日本勢好調な米国カードゲーム(

米国のコミック・アニメの情報サイトICV2が米国のゲーム産業の市場動向を調査した『ゲームリテールガイド9:Retailers Guide to Games #9』を発表している。『ゲームリテールガイド』は、ICV2が四半期ごとにエレクトロニックゲームを除くゲーム分野の販売動向を分析したものある。ICV2は、複数の大手の小売店チェーンとの協力によって情報を集めている。『マンガリテールガイド』や『アニメリテールガイド』と伴に、日本のキャラクター商品の販売動向を知る大きな参考になっている。
今回のレポートは、2005年初頭から続いた米国ゲーム市場の不調は低い水準ながらもようやっと底を売ったという。
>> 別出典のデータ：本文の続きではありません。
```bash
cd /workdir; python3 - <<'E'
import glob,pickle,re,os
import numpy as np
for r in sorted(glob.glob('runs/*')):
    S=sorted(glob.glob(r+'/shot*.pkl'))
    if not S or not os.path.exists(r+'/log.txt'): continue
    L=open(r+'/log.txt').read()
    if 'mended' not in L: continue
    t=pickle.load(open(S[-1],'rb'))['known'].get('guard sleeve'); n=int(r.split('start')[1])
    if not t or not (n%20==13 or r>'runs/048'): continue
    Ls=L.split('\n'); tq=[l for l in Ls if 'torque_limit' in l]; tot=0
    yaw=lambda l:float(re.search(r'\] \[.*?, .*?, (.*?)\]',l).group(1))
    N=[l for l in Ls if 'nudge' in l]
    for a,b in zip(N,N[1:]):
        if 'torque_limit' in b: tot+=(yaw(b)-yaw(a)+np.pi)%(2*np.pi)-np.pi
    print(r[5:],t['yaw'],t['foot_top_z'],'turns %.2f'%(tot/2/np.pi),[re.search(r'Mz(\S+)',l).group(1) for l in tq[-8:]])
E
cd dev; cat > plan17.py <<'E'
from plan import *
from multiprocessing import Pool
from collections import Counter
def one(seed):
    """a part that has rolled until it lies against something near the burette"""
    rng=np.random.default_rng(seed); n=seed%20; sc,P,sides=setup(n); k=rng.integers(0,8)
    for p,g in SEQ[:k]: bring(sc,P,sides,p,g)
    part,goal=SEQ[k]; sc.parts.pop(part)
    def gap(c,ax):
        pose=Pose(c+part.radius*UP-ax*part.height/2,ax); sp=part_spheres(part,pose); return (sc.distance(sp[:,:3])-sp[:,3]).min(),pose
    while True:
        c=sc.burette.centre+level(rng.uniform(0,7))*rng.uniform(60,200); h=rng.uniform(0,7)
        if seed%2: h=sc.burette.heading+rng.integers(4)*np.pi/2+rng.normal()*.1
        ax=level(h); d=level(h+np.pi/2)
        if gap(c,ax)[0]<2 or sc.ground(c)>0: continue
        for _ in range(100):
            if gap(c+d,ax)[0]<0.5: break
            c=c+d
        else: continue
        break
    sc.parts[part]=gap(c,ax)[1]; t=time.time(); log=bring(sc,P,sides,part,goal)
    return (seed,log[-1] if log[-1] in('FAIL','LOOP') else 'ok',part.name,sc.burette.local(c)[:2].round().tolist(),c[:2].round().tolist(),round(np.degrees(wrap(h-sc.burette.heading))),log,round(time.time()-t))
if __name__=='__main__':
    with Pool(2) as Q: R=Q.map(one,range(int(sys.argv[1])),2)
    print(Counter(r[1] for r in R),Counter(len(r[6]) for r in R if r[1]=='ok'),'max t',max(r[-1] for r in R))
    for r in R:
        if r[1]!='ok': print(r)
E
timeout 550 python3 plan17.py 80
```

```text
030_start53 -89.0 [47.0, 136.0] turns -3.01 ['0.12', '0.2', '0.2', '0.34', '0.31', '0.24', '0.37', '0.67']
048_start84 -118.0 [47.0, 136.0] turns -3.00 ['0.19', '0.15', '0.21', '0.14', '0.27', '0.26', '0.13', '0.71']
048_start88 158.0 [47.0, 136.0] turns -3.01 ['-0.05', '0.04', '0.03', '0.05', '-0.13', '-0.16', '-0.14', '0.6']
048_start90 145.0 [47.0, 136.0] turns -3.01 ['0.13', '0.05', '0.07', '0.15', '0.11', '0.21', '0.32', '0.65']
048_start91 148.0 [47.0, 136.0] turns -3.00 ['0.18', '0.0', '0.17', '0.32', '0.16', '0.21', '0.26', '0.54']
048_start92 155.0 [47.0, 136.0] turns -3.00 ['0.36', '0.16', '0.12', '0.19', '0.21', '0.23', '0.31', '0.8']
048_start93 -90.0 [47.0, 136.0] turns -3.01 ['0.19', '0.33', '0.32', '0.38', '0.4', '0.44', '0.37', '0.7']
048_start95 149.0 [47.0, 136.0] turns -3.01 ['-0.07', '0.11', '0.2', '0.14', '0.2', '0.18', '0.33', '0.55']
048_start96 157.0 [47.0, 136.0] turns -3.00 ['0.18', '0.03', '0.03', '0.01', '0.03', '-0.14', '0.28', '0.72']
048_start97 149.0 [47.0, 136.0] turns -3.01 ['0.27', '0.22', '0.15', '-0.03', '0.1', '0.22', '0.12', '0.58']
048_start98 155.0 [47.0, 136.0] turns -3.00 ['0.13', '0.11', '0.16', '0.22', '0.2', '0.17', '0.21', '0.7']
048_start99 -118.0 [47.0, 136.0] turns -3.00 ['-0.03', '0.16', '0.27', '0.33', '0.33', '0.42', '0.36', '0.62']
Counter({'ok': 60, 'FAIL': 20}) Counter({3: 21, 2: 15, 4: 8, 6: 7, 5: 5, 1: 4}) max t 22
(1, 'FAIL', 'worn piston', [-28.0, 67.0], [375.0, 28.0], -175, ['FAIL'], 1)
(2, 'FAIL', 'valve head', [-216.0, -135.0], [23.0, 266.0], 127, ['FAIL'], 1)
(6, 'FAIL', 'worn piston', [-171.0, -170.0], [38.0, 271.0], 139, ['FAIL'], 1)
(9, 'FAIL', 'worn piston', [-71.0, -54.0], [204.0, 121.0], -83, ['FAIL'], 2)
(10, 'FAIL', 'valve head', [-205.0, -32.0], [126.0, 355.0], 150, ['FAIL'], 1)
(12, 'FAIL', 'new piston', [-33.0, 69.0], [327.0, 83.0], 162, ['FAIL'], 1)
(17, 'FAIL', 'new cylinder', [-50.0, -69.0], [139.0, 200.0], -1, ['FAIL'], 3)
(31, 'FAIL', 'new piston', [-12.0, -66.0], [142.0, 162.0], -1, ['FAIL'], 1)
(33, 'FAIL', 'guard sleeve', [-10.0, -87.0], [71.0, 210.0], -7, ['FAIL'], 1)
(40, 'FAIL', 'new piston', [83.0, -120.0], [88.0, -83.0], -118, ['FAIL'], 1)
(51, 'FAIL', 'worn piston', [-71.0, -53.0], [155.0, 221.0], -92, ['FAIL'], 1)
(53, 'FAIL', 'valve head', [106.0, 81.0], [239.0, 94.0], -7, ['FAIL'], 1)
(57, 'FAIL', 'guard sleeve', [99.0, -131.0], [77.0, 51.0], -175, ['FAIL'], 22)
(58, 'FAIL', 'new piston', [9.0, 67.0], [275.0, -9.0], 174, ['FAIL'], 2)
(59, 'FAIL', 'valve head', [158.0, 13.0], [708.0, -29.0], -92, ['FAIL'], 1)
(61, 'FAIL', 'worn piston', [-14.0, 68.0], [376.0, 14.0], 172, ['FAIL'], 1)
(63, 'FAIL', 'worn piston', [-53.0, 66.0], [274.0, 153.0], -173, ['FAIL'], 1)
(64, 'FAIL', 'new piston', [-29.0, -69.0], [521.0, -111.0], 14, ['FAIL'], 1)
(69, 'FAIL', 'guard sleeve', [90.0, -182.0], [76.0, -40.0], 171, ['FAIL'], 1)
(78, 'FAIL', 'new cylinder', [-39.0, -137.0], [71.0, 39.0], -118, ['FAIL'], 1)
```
また、ゲーム市場の大きな部分はコレクティブルカードゲーム(CCG)が占めており、この分野では長年人気の続く『遊戯王』に変わるヒット商品が現れていないとしている。

市場が大きいと言われるCCGであるが、その市場は米国内でおよそ1000億円程度とされている。日本でいうトレードディングカードに近いが、米国ではキャラクターを利用したゲーム分野として日本より遥かに人気がある。そして、その上位のかなりを日本のキャラクターが占めていることは日本ではあまり知られていない。
長年人気があるのは『遊戯王』と米国オリジナルの『マジック・ザ・ギャザリング』だが、近年では『遊戯王』が首位を保ち続けている。このほかの作品でも、今回発刊された9号のランキングでは4位にポケモン、5位に犬夜叉が入るなど日本キャラクターの存在感が大きい。

こうしたCCGの好調さに対して、キャラクターを管理する企業サイドも積極的に行動をしている。日本以上にこのカードゲームの発売と宣伝に力を入れる会社が多い。
とりわけ昨年米国市場の不振に悩んだバンダイの米国会社であるバンダイエンタテイメントでは、このトレーディングカード分野に熱心である。それは高価な金型を作って製造するフィギア製品に較べて、カードゲームは原価コストが安く、また、作品の人気に機動的に対応出来るためである。
実際、フィギアは金型を発注してから番組放映が中止になるなどの期間リスクが高い。生産が印刷中心のトレーディングカードはリスク面でもコスト面でも優れた商品であるといえるだろう。
バンダイエンタテイメントは、この秋からテレビ放映も始まる『金色のガッシュベル』のトレーディングカードの販売に積極的なプロモーションをかける。9月と10月には米国の大手玩具チェーントイザラス700店でイベントを行う予定である。